Zombie Love.
There was an article in The Guardian a while ago wondering why Resident Evil Afterlife was doing so well at the box office despite its poor critical reception. This immediately merited a deluge of bitching in the comments about the supposed intellectual elitism of the journalist. The main gist of the rebuttal was that this is just a good pop corn movie, so can we please just enjoy it as such.

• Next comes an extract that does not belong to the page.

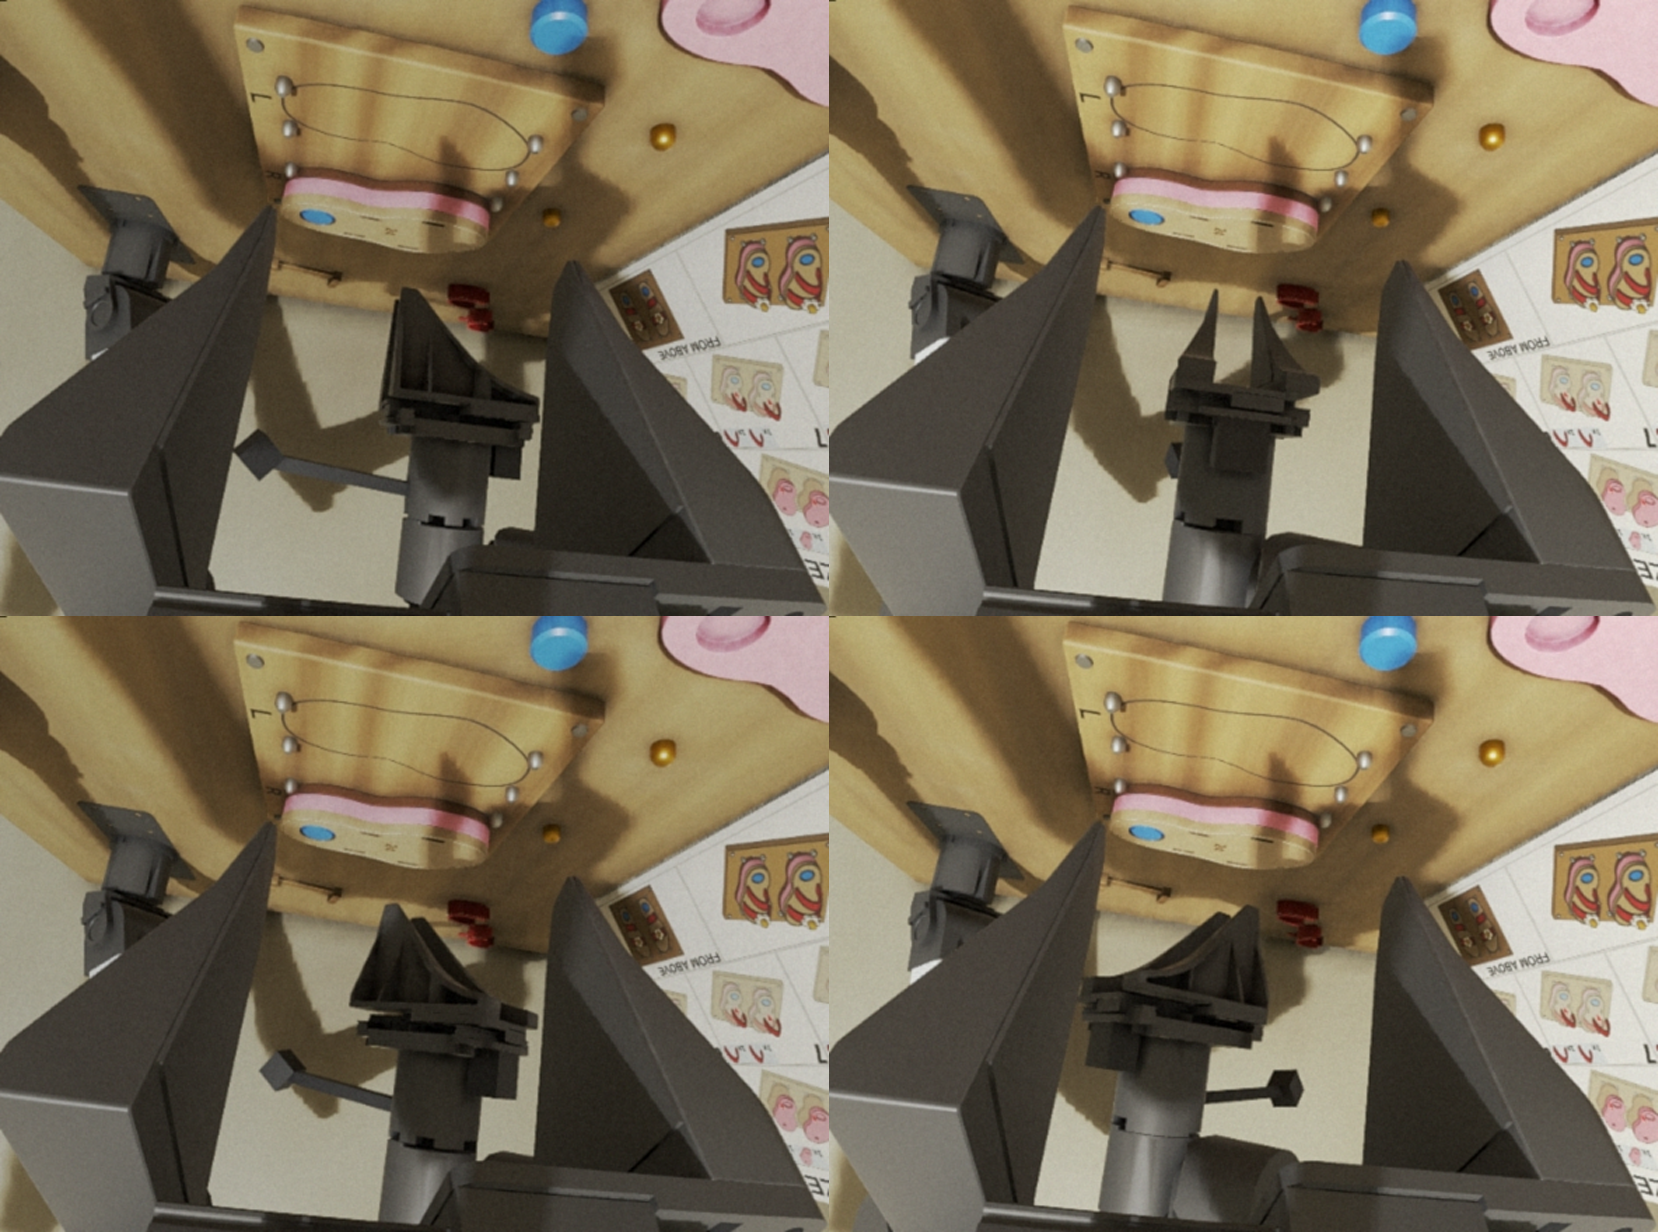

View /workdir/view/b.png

But I’m not sure our pleasure is as simple as that. Pleasure rarely is. Personally, I think that we love all things zombie because zombies are comforting, and the reason zombies are comforting is because they don’t have a subtext. Compare them with the other main monster groups: vampires are a metaphor for sex as death, werewolves are metaphors for our sublimated feral nature, aliens are a metaphor for otherness and Frankenstein’s monster is a metaphor for the hubris of Promethean ambition. Zombies, on the other hand, do precisely what it says on the tin (of zombies): they want to eat your brains, and they will follow you slowly and predictably and with surprising, almost endearing, patience in order to do so.

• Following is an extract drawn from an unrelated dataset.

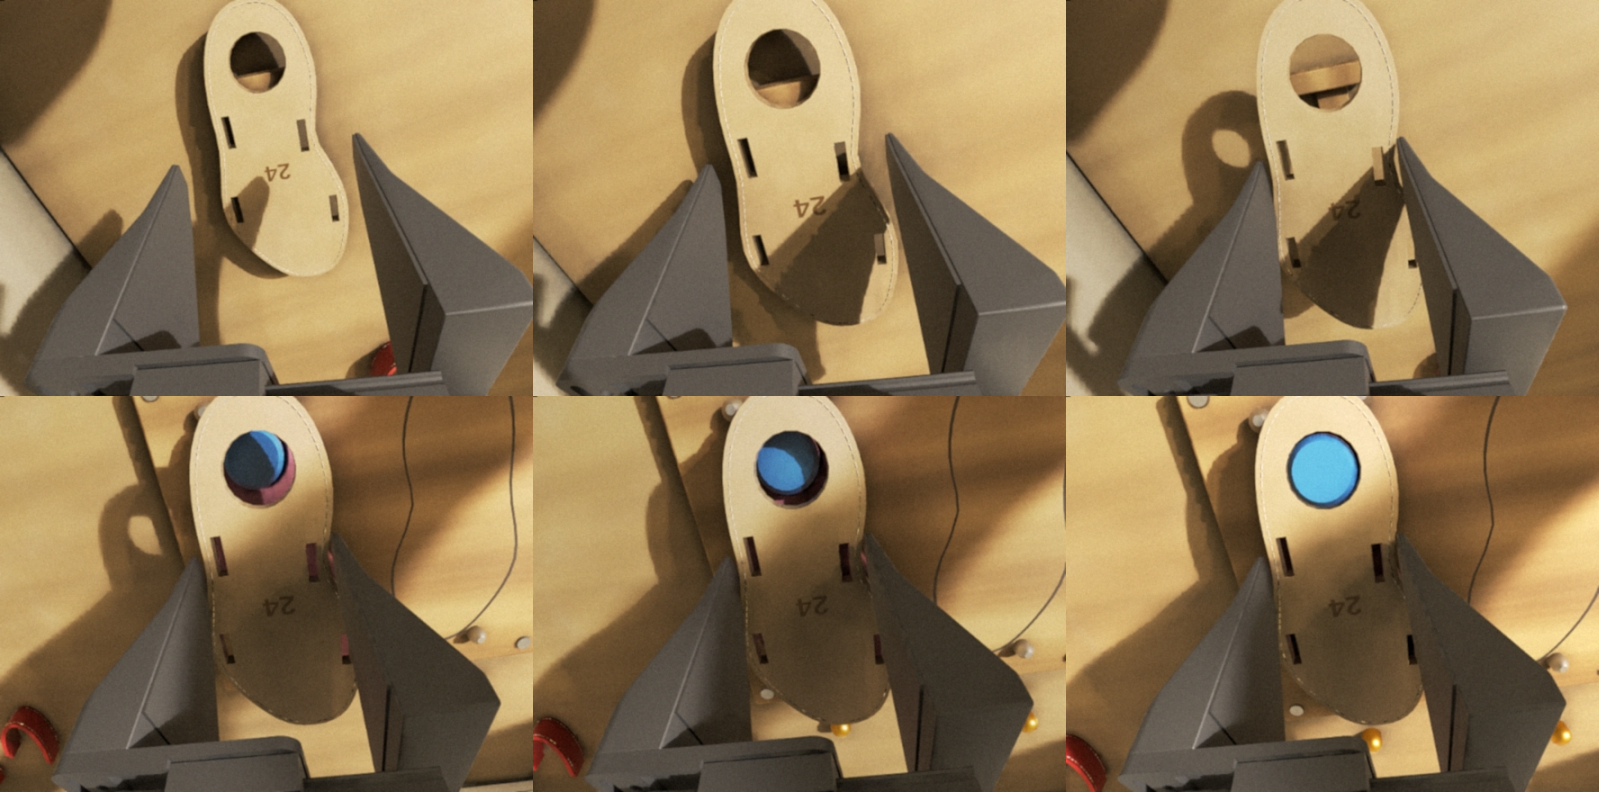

Sure, they can make us shriek if they lurch unexpectedly out of a doorway. But they also make us laugh. And if you get caught by a zombie, well, ultimately it’s your fault. You were too slow, or too cocky, or you were distracted by having sex. It’s as simple as that. And, in an age when we’re seriously afraid, of everything, a little simplicity, a little controlled fear presented to us in a safe and unambiguous package, can go a very long way.
Of course, every zombie needs someone who understands him. And that’s why God made Ash.